Diese Einschränkung in der Beweglichkeit der Nerventätigkeit ist für mich heute das größte Manko, welches der DSH dem Malinois gegenüber hat. Der Mali schaltet nervlich hoch und runter so wie er es gerade braucht. Damit rettet er sich auch oft über Situationen hinweg, in denen er meidet. Der DSH bleibt nach dem Meiden oft lange „in einem Loch“, ist nicht frei, der Mali meidet und geht anschließend zur Tagesordnung über.
: Und überhaupt, wieso und wen/was meiden die Hunde? Hat man ihnen das Auslassen mit Gewalt beigebracht aber sie möchten den Ärmel trotzdem? Sind sie in einem Konflikt?

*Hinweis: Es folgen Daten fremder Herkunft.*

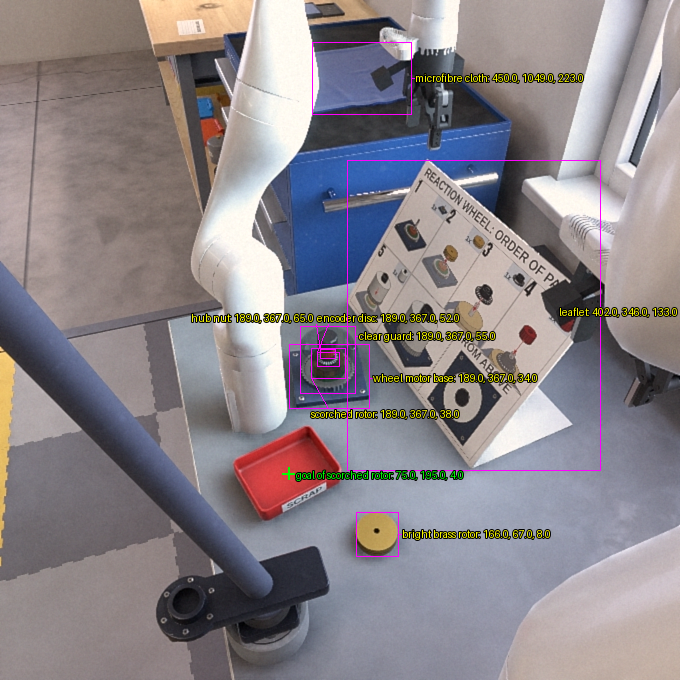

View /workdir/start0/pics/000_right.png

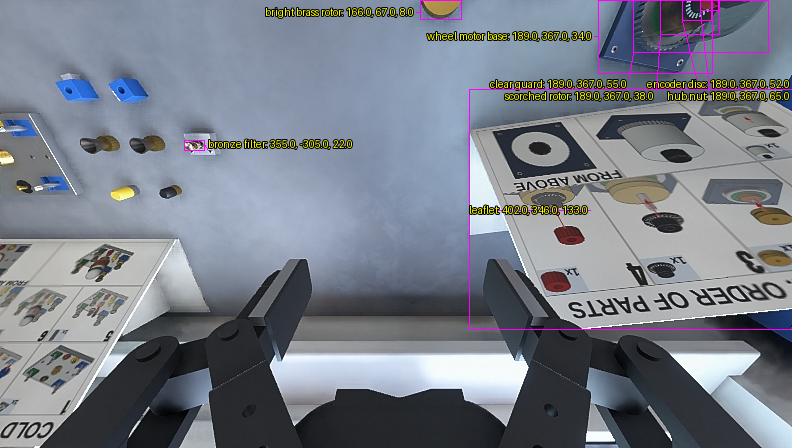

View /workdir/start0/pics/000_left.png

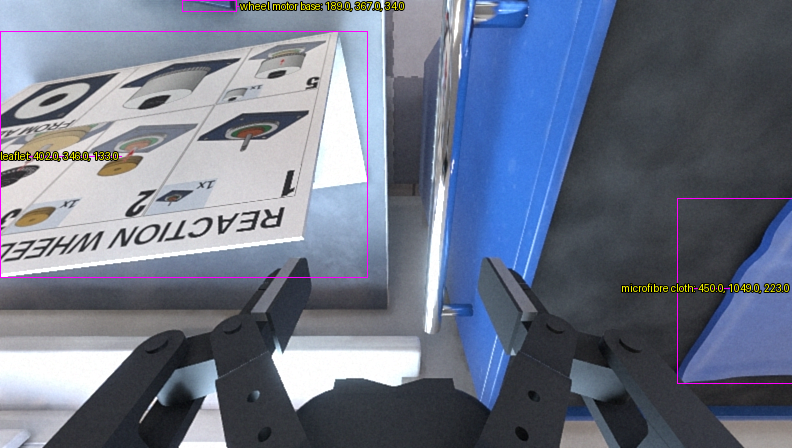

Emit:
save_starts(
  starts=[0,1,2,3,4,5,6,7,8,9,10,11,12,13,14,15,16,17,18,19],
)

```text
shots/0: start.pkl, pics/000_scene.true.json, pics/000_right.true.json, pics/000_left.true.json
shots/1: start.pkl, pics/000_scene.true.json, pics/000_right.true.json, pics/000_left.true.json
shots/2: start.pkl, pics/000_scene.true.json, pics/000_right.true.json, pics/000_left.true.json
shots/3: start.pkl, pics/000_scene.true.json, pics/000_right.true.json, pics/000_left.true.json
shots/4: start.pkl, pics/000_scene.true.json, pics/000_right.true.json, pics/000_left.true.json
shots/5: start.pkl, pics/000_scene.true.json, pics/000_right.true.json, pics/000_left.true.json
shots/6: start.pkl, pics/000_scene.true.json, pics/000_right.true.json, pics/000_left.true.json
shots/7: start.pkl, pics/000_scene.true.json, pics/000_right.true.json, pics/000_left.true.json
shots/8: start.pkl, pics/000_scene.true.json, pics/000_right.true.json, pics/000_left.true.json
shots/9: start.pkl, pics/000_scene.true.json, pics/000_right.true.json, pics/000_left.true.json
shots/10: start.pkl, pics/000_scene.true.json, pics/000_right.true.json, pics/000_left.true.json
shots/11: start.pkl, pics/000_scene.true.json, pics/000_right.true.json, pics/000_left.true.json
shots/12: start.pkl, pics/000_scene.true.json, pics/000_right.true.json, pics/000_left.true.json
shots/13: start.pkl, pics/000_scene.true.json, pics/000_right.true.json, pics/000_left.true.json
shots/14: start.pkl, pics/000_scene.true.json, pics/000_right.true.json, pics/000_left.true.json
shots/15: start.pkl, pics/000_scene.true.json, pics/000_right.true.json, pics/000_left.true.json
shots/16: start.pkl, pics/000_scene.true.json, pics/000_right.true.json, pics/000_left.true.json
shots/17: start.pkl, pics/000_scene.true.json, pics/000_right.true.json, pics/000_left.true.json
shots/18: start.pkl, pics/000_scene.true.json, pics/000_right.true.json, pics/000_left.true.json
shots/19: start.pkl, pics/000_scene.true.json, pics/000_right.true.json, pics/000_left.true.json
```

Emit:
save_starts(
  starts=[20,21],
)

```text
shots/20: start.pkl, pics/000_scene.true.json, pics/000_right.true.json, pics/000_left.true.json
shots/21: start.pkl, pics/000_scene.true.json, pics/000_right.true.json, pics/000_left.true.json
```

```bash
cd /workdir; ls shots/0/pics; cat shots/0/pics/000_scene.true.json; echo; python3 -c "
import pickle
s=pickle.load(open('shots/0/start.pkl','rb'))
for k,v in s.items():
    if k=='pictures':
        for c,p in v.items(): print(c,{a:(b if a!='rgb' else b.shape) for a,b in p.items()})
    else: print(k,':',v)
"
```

S.o. Sie meiden meistens eine Situation. „Meiden“ bedeutet in diesem Fall „sich nicht wohl fühlen“ (wenn gleich mein Chef reinkommt und ich sitze hier am Computer, dann meide ich auch, obwohl ich erst mal einfach weiterschreibe, vielleicht merkt er ja nix; richtig konzentrieren kann ich mich dabei aber nicht mehr...) „Konflikt“ ist hier schon das richtige Wort, wobei ein Konflikt an und für sich gesehen nix Schlechtes ist; bei der Ausbildung brauchst Du Konflikte, um den Lerneffekt zu steigern, und für die Persönlichkeitsbildung sind Konflikte enorm wichtig. In der Ausbildung provozierst Du ja in allen Bereichen Übersprungshandlungen, damit de rHund lernt, mit Konflikten umzugehen. Schlecht sind nur für den Hund unlösbare Konflikte (die aber leider und oftmals nur am Hundeführer liegen). Der Konflikt „Ablassen, obwohl ich im Ärmel bleiben will“ ist für den Hund ja nicht unlösbar, er lernt, mit seinem Verhalten den Helfer dazu zu bringen, sich wieder zu bewegen (so realisiert das zumindest der Hund). Ein Konflikt ist das schon, aber, wenn der Hund nerventätig entsprechend ausgerütet wurde, ein lösbarer. Ein Hund, der nervlich unbeweglicher ist, tut sich mit so einem Konflikt schon schwerer.
Ein vernünftig ausgebildeter Hund bekommt das Ablassen nicht mit Gewalt beigebracht, er meidet weder Helfer noch Hundeführer. Ein sehr gut veranlagter Hund wird mit den Konflikten, die ihm der Schutzdienst bringt, sehr gut fertig werden. Bei allem ist es aber nicht verkehrt, wenn man die Nerventätigkeit und Belastbarkeit der einzelnen Rassen und auch Linien gut kennt. Weniger die Triebveranlagung als die Nerventätigkeit ist es, welche die Rassen so stark unterscheidet.